Reference was also made to the dissenting judgment of Lord Burrows in the Supreme Court, noting that even in the examples of circumstances where a secondary victim should be allowed to recover, they all involved the actions of a third party, something extrinsic to the primary victim: “In my judgment, this tragic event was a manifestation of the first claimant’s severe mental disease. He was in a heightened state of paranoia. The actions which he took, attributable as they were to his mental state at the time, were nevertheless his own actions. There was no external involvement in the immediate circumstances surrounding the incident. Shocking though it was, it was not in any sense an accident.”
Commentary
Since the decision in Paul, lawyers have speculated as to what might constitute an accident in the context of a clinical negligence claim by a secondary victim. The circumstances of BJS might have been fairly high up the list of possible exceptions to the general rule that most claims in the clinical negligence context will fail to meet the test. Yet the Court in BJS said no. The core reasoning was that the First Claimant’s injuries were the result of a deliberate act by him, rather than the actions of a third party.
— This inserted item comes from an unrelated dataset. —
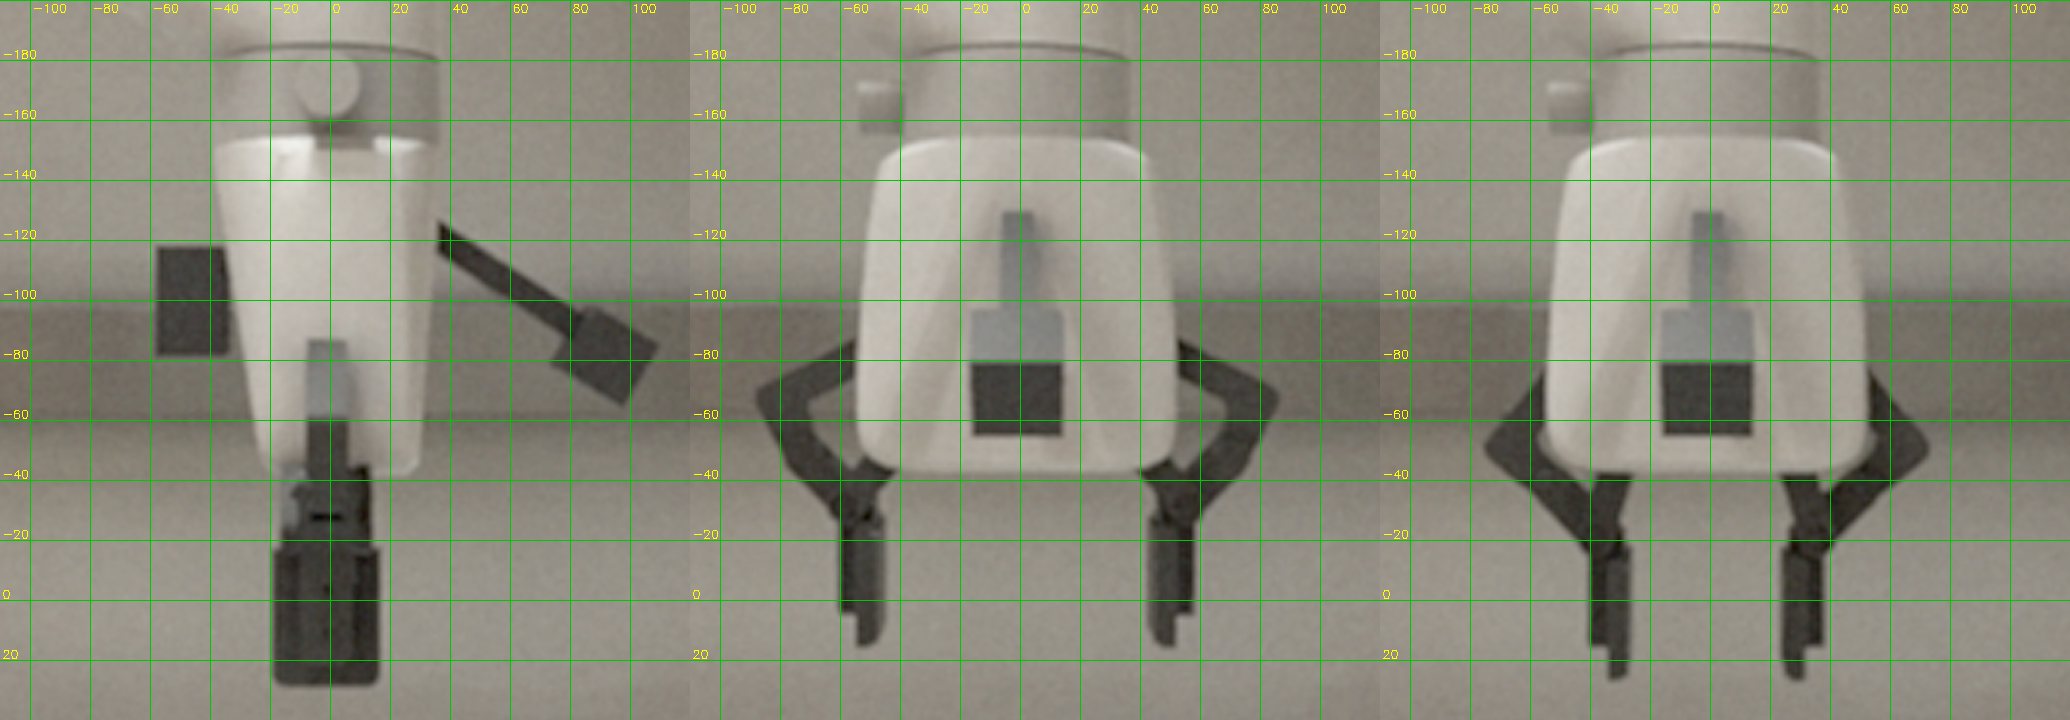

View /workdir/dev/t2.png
As a result, this event could not amount to an accident within the Supreme Court’s definition.
Could a different Court have come to a different conclusion? Possibly. A number of questions spring to mind.
In circumstances where a patient lacks capacity due to severe psychiatric illness, can they truly be said to have taken a deliberate decision to act in a way that results in injury to themselves?
Does there have to be a positive external action to cause the accident, or should a negligent omission by a third party be sufficient to meet the test of an external event?
Is there not a tension between allowing a claim by a primary victim for injuries sustained as a result of their own actions whilst suffering from severe psychiatric illness, yet denying a claim by a secondary victim arising from the exact same events? If a secondary victim’s claim is to be denied because it is founded upon a deliberate act by the primary victim, does it not follow that the primary victim’s claim should fail for 100% contributory negligence? This will rarely be argued in the context of claims where there has been a failure to properly supervise a patient suffering from a psychiatric illness. So why is the same not true for secondary victims?
Ultimately the narrow definition of accident as described in Paul is a policy choice to limit the duty of care owed by a clinician. In BJS the judgment placed emphasis on the policy element of the Supreme Court’s reasoning. Whilst there have not yet been a large number of cases where the Courts have considered limiting the scope of the Supreme Court’s judgment, the trend appears to be towards concluding that medical professionals should not be held liable for injuries suffered by non-patients.
No doubt there will be further attempts to get around the limitations imposed by Paul. But it seems that BJS closes the door a little tighter to claims by secondary victims in the context of clinical negligence, in particular where there is a failure to provide appropriate care in a psychiatric setting.
The Second Claimant was represented by John Whitting KC of 1 Crown Office Row. He was not involved in the writing of this article.